After nine days in Children's NICU, Cammy had an MRI that showed a pattern of hypoxic-ischemic encephalopathy (HIE), or brain damage due to a shortage of oxygen. Although she didn't have full-blown bodily convulsions, her brain was wracked with damaging electrical activity.
Since both HIE and seizures affect each child uniquely, the extent of Cammy's neurologic damage was unknown. "We truly knew nothing about her future state at the time," Pamela remembers. "Would she have mental retardation? Would she need to be in a wheelchair forever? Would she be able to feed herself?"

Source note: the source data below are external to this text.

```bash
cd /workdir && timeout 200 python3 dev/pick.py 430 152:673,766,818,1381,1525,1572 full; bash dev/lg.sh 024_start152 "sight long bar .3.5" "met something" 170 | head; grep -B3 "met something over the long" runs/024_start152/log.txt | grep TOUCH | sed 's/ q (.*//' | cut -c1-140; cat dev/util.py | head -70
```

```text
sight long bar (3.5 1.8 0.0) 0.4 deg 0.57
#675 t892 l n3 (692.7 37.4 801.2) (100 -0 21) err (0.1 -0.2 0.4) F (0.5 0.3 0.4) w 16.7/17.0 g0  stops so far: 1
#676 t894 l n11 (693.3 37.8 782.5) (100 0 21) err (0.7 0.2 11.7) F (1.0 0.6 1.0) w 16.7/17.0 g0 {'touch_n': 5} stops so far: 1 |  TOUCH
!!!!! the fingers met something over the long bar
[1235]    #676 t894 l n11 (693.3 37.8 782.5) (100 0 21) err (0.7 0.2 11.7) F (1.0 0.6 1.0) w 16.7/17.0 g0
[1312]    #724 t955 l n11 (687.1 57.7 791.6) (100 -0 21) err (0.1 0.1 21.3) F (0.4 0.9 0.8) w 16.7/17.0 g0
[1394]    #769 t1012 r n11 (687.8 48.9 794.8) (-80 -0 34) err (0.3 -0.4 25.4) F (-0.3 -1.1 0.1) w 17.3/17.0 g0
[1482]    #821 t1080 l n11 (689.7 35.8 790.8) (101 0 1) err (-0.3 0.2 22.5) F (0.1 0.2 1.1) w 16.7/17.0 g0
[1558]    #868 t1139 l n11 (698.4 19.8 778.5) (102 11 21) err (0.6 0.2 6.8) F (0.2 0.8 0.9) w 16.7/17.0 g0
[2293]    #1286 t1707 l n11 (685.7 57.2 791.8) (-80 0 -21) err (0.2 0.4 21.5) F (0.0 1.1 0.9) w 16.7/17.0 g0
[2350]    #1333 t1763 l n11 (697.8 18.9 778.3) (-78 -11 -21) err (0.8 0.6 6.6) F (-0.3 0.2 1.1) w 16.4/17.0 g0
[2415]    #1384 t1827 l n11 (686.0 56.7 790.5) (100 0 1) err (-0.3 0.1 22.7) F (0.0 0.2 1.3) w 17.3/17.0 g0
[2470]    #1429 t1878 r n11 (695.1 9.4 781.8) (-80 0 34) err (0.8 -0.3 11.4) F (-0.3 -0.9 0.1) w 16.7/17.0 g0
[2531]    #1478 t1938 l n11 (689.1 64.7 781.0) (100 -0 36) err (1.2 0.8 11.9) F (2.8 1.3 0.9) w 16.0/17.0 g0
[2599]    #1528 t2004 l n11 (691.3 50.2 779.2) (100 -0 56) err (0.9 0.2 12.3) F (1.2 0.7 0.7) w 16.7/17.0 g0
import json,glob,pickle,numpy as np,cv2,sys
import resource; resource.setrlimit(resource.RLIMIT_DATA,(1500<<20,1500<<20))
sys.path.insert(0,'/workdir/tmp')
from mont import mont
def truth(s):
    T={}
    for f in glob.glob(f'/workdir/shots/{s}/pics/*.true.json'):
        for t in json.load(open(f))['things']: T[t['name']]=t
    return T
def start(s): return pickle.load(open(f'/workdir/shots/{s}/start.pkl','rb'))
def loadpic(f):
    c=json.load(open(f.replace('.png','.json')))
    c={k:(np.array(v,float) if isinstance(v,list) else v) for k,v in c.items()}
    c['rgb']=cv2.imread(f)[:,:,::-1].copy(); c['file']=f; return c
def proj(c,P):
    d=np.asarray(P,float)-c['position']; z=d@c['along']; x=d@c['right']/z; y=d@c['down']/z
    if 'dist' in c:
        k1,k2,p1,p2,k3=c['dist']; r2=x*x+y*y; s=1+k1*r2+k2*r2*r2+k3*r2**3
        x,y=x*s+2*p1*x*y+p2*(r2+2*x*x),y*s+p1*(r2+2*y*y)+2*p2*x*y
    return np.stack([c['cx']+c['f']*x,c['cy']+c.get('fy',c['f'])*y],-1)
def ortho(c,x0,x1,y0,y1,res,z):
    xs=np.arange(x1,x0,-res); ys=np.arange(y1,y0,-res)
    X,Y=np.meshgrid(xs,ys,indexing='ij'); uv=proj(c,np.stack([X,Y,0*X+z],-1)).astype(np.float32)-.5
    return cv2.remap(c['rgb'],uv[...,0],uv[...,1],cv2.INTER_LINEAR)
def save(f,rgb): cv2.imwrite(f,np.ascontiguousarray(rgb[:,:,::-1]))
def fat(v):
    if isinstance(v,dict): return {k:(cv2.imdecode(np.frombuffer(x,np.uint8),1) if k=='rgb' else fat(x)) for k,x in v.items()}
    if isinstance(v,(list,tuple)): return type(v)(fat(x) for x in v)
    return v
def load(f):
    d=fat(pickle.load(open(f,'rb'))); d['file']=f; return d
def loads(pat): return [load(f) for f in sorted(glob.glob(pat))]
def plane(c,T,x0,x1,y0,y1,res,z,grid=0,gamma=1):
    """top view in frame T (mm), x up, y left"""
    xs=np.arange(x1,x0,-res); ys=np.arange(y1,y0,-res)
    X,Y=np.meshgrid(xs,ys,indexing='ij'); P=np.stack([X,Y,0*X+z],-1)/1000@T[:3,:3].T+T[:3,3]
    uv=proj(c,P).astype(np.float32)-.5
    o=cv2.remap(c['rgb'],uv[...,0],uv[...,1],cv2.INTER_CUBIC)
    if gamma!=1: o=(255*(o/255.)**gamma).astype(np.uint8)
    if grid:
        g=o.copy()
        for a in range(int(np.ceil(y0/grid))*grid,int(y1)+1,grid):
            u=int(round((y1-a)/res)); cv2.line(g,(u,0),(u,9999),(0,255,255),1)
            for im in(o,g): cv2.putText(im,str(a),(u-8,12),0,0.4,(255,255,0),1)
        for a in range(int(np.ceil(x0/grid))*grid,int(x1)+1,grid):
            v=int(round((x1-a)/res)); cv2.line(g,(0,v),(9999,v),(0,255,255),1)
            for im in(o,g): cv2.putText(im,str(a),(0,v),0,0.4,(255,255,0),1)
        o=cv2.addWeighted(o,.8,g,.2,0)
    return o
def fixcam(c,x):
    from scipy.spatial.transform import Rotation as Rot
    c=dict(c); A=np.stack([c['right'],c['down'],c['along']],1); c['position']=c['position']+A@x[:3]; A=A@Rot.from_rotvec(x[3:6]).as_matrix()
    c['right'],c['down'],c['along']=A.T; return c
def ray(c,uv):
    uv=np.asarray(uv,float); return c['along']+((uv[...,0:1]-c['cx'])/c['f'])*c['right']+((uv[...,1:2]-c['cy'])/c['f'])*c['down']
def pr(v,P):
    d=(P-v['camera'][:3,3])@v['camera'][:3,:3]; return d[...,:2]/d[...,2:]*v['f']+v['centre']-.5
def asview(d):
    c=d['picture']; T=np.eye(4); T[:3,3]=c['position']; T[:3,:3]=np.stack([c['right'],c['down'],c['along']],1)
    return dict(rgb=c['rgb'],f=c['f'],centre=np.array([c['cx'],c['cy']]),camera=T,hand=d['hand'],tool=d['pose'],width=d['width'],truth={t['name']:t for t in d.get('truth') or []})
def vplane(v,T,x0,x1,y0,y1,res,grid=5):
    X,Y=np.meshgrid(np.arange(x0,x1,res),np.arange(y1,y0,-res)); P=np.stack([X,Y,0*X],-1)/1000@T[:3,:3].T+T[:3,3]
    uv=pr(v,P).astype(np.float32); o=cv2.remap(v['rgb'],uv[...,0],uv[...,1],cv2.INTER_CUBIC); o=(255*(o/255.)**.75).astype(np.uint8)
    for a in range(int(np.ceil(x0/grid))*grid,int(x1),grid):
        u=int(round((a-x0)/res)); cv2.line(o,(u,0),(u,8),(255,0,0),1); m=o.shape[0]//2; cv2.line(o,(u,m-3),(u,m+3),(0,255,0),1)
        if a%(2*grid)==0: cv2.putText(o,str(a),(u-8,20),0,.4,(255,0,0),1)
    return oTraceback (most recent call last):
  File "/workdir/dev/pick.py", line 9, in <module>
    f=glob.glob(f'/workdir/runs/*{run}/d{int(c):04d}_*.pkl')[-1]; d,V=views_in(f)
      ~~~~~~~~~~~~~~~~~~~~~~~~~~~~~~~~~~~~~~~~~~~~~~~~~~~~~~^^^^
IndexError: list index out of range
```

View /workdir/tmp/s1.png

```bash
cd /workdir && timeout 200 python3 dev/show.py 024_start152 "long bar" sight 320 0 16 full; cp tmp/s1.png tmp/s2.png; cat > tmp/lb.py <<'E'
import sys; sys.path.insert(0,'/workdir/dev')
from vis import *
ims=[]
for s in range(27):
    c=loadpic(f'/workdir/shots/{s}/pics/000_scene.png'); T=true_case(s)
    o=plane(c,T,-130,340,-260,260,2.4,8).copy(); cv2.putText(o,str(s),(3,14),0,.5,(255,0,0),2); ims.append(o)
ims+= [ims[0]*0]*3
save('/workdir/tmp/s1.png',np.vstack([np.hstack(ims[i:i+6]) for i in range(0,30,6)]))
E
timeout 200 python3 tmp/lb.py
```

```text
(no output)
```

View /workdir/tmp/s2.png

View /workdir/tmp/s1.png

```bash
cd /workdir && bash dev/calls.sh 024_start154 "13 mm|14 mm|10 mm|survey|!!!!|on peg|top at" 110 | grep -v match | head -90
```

The kind of non-visible seizure activity Cammy still suffers from can pose a major threat to both brain function and development. "Usually, by the time a child turns 3 or 4, it becomes much clearer what kind of problems she'll have long-term," says Janet Soul, MD, the neurologist who treated Cammy at Children's for six years. Developmental milestones can turn into stumbling blocks at that age, and Cammy showed significant delays with language, coordination and fine motor skills. Today, at age 7, she can speak only simple sentences, and it's unclear how well she understands what she's seeing and how much her memory is affected.
Doctors aren't sure to what extent Cammy's irreversible cognitive impairments come from of the initial episode of asphyxia, but it's likely that her continued seizure activity has exacerbated her brain injury.
Frances Jensen, MD, of the Department of Neurology and Program in Neurobiology at Children's, is studying the long-term effects of these early seizures. "We're showing that shortly after certain kinds of seizures occur, changes in the brain networks begin to happen that in some cases can result in severe cognitive problems and learning deficits later in life," she says.
Ultimately, Jensen hopes to avoid the lifelong complications of severe newborn seizures—which can include mental retardation, cerebral palsy and autism—by halting them as early as possible—ideally in the first hours after birth.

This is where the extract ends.